9. Juli 2013

FAHRRADDIEBE

Vittorio de Sica  (Italien, 1948)
Herrlich, mal wieder so etwas zu sehen. Bringt einen direkt auf die Idee, die ganzen Neorealismo-Klassiker wieder auszupacken. Kaum ein Film eignet sich für die Eröffnung einer solchen filmischen Phase, wie de Sicas „Fahrraddiebe“.
Holen wir erstmal die Geschichte wieder ins Bewusstsein: Antonio lebt mit seiner Familie in Rom und bekommt nach längerer Zeit endlich wieder Arbeit als Plakatkleber. Ein Beruf, der jedoch den Besitz und Einsatz eines Fahrrads voraussetzt. Antonio musste sein altes Gefährt verpfänden und weil er auf keinen Fall auf das Jobangebot verzichten möchte, begibt er sich mit seiner Frau erneut zum Pfandleiher, wo sie mit ihrer einzigen Bettwäsche Abschied nehmen, um im Gegenzug das Geld für ein Fahrrad zu investieren.
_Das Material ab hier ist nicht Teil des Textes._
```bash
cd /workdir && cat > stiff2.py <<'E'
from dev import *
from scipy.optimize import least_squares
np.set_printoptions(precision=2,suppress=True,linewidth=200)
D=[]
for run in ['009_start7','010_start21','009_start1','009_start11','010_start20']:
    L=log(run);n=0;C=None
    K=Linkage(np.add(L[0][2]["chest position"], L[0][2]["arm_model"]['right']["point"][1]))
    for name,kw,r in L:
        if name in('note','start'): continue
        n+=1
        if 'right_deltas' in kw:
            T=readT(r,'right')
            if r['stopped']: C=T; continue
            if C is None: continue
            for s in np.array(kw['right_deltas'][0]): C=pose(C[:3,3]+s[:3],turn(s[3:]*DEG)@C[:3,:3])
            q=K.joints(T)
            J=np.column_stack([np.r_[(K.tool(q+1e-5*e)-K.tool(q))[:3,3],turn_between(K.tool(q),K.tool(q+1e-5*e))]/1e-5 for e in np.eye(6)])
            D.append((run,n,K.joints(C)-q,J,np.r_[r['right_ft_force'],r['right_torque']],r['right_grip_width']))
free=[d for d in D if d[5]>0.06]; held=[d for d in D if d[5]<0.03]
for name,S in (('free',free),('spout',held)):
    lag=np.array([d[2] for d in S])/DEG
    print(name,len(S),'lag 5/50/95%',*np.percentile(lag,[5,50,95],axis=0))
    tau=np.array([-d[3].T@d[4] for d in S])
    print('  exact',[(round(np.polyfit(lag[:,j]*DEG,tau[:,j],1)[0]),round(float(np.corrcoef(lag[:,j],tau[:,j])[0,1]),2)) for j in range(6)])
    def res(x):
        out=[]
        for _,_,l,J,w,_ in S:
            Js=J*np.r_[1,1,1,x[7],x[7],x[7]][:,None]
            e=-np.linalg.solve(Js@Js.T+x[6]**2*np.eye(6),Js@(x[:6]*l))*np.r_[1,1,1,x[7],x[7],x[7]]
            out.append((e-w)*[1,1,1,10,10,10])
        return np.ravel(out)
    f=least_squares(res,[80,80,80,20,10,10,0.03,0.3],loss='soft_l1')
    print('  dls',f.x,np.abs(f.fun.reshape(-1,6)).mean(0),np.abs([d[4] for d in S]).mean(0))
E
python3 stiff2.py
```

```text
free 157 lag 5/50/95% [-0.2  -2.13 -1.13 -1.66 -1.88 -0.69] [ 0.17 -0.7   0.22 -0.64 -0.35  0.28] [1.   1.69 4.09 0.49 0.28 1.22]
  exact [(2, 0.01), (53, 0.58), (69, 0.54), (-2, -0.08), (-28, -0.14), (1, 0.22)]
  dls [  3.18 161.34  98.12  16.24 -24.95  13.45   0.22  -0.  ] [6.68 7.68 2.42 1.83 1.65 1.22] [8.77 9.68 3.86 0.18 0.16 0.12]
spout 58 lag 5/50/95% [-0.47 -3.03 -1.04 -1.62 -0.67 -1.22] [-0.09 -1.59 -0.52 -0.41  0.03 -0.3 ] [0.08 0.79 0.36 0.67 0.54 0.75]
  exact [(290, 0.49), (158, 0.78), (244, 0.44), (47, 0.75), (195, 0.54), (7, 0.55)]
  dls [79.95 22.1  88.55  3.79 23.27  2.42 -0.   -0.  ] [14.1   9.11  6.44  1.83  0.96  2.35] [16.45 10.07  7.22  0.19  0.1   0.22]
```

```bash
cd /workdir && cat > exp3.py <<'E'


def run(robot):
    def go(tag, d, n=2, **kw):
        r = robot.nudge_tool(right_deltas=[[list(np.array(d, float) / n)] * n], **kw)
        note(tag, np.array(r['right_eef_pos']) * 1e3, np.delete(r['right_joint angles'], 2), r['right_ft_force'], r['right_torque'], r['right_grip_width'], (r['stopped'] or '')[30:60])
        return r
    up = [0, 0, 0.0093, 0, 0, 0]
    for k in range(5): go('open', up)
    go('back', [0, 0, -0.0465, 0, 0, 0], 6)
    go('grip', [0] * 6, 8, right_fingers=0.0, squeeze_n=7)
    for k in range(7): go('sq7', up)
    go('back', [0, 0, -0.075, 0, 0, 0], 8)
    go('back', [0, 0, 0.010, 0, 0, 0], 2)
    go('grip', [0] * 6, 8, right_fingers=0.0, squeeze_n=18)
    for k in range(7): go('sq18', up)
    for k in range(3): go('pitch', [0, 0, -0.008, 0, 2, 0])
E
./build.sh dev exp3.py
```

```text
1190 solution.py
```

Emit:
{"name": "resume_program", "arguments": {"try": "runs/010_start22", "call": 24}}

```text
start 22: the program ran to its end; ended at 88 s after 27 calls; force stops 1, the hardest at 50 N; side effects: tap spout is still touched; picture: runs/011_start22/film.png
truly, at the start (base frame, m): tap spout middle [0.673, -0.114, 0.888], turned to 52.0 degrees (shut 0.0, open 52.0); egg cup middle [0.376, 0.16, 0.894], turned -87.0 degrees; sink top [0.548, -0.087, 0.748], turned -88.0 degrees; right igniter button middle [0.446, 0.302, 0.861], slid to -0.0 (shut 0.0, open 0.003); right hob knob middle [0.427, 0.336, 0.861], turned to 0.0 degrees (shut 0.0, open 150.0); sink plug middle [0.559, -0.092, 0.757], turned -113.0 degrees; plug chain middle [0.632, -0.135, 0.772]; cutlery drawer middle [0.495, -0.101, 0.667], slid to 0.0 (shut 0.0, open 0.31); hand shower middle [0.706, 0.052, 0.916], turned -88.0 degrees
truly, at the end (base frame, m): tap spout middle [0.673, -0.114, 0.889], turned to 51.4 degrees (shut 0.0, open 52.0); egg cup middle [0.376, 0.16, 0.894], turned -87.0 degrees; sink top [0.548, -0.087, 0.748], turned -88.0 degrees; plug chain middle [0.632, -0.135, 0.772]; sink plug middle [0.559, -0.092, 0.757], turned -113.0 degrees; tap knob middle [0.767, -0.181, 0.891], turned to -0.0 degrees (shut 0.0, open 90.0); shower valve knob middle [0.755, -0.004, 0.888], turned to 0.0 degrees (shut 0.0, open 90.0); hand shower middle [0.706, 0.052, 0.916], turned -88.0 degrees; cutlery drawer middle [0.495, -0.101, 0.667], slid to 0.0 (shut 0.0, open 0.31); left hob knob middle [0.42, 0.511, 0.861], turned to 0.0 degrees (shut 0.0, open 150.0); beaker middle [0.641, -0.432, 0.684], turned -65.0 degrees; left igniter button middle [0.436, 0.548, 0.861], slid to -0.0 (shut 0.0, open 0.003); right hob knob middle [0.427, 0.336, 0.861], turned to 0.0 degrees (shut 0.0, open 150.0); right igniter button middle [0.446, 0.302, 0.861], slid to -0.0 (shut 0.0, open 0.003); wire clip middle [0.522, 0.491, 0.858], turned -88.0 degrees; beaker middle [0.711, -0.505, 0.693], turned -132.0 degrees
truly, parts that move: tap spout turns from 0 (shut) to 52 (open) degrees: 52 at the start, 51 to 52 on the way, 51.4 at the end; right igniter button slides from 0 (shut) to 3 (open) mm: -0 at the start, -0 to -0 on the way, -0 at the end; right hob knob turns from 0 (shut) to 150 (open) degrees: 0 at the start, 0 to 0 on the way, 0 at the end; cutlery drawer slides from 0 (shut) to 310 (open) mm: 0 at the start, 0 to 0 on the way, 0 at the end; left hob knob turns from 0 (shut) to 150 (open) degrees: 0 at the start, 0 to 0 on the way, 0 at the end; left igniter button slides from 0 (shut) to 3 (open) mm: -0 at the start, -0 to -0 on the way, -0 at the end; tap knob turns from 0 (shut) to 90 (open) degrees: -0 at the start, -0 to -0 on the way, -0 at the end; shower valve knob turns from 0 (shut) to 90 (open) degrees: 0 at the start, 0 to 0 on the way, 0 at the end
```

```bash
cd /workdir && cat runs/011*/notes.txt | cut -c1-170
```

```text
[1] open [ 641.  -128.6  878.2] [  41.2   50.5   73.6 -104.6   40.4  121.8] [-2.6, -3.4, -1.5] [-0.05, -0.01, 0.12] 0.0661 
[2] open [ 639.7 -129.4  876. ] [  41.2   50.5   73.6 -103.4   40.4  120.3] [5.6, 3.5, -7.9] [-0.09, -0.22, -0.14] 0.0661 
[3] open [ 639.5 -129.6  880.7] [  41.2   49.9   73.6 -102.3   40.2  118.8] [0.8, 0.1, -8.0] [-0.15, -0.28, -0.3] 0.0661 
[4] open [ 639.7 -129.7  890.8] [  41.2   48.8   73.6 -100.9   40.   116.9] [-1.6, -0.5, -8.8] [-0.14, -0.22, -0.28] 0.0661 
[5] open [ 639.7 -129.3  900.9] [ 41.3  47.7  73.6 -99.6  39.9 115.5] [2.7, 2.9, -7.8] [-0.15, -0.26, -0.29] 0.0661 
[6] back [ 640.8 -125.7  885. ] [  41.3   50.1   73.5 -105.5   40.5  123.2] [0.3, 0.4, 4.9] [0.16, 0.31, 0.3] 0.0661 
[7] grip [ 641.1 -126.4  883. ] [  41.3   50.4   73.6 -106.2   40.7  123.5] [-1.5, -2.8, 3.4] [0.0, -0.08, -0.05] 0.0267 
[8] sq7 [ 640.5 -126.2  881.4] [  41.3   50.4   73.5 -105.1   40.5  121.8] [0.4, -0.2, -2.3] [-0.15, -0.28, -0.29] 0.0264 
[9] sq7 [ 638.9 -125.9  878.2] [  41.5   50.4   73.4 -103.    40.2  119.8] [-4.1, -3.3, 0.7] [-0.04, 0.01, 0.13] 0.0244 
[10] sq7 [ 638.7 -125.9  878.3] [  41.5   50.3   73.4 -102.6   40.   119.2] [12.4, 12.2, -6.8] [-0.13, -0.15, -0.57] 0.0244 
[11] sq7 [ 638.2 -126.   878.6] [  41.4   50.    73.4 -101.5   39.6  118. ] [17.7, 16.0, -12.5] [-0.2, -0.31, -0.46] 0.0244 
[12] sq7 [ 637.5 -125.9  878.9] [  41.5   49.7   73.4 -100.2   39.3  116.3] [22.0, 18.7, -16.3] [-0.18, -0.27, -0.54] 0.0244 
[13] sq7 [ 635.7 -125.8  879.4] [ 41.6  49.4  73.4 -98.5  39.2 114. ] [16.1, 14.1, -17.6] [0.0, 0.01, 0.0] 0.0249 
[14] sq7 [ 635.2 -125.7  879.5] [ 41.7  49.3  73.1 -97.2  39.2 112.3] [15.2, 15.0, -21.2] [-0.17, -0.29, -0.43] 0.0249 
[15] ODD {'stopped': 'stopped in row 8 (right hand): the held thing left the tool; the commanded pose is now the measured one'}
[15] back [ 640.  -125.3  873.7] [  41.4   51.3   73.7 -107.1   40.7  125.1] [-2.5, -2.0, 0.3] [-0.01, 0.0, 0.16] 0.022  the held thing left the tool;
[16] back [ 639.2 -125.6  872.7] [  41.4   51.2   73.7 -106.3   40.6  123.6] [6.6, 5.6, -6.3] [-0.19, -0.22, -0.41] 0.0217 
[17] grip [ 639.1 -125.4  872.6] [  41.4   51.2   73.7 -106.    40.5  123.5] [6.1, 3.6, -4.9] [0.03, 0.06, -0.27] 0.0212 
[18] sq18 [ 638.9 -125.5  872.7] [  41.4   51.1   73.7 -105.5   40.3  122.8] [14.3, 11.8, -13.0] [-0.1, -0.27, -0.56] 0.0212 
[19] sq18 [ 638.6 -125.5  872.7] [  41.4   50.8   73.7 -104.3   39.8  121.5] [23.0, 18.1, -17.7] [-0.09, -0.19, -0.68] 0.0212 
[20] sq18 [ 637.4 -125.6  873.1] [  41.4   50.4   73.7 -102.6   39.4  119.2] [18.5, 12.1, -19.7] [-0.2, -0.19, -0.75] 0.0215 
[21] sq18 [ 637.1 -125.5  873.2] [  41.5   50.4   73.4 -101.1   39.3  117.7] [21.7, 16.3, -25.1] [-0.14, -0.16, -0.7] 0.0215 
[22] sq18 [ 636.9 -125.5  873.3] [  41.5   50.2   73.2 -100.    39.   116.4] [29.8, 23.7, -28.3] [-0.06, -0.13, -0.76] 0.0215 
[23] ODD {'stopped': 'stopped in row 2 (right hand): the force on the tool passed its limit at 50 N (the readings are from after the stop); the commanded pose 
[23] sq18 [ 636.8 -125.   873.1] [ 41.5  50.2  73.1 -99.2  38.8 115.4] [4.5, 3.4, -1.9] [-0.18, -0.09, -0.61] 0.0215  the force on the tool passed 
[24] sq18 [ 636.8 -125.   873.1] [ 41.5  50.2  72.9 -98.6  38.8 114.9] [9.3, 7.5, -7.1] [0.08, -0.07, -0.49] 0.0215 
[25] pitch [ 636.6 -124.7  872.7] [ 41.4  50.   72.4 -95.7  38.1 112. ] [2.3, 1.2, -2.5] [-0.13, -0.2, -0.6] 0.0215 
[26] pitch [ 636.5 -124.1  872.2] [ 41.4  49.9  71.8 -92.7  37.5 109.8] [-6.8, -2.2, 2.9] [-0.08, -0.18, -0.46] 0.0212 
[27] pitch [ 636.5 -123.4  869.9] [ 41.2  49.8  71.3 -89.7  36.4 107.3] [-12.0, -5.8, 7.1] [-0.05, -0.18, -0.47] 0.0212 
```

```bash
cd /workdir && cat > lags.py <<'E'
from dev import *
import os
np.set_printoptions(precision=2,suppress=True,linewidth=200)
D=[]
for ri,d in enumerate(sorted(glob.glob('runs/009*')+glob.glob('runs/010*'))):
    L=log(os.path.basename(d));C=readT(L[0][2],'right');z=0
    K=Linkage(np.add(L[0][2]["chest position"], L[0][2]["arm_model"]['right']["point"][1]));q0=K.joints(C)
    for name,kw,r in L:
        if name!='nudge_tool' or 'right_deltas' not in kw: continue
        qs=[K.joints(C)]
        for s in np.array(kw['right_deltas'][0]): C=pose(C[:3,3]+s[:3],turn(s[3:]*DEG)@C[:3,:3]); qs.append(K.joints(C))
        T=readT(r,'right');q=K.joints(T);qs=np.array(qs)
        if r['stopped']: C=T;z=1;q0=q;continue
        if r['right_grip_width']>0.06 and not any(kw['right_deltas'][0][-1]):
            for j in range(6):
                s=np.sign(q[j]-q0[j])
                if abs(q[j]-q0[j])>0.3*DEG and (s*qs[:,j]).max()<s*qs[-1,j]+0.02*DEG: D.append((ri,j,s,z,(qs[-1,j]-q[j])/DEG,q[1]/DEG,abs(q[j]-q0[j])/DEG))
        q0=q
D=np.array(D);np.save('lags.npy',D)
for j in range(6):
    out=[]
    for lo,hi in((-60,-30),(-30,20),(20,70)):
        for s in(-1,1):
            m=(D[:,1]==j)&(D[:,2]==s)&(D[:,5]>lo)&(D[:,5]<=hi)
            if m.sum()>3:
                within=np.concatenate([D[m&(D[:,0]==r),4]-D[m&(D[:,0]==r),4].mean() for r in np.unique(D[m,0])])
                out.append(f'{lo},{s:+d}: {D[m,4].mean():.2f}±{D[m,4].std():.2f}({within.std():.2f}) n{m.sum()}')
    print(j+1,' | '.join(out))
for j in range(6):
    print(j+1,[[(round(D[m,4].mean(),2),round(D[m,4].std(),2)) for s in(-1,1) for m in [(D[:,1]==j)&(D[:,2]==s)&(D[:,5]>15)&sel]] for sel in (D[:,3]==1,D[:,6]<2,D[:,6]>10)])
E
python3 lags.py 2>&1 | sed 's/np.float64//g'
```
Und an dieser Stelle beginnt der eigentliche Film. Das schwarzweiße Rom der Nachkriegszeit, begleitet von Alessandro Cicogninis melodramatischer Musik. Wir sehen Antonio, wie er sein Fahrrad gegen eine Wand lehnt, zum Pinsel greift und das Rita Hayworth-Plakat an die Mauer pinselt. Die Diebe und Kleinkriminellen lauern schon und einer von ihnen entwendet schließlich das angelehnte Fahrrad, fährt schnell davon und Antonio kann ihm bloß für kurze Zeit hinterherlaufen, bis der Dieb in dem Gedränge und den vielen Straßen Roms verschwindet.
So schnell gibt der Familienvater jedoch nicht auf, der Job ist schließlich überlebenswichtig, wenn die Familie nicht verhungern soll. Den Rest des Filmes durchstreift er mit seinem kleinen Sohn Bruno das endlose Rom. Jedes Fahrrad und jeder Fahrradfahrer wird dabei genausten inspiziert, doch Italiens Ewige Stadt nimmt kein Ende und die Suche nach dem richtigen Rad wird zu einer hoffnungslosen, völlig absurden Odyssee und der entwendete Drahtesel zur berühmten Nadel im Heuhaufen. Es kommt schließlich wie es kommen soll, wenn es in einer großen Stadt von Fahrrädern nur so wimmelt: Antonio wird in all seiner Verzweiflung selbst zum Dieb.
De Sica erzählt hier von seiner Heimat kurz nach dem zweiten Weltkrieg, als die Arbeitslosigkeit überall grassierte und der Mensch jede geldbringende Tätigkeit annahm, um seine Familie ernähren zu können. Doch kühl und schonungslos ist sein Film bei Weitem nicht; der harte Existentialismus wird zu einem Märchen voller Wärme. Dafür sorgen die beiden Hauptfiguren, die sich immer zu ergänzen wissen. Wenn der Vater resigniert, mit gesenktem Haupt umherirrt, flitzt sein Sohn energisch zwischen den Säulenhallen und beschatteten Kanalpassagen. Damit wird er zur Symbolfigur seiner eigenen jungen Generation, die sich nach einer sicheren Zukunft sehnt, so dass ein neuer Lebenswille die beiden Suchenden immer weiter zu ihrem unsicheren Ziel vorantreibt.
Rom bleibt hier ein labyrinthisches Hindernis voller unbekannter Seitengassen, weil de Sica seine Kamera bewusst von allen Touristen-Klischees weghält.
Ein großer Film. Und das wird er auch immer bleiben.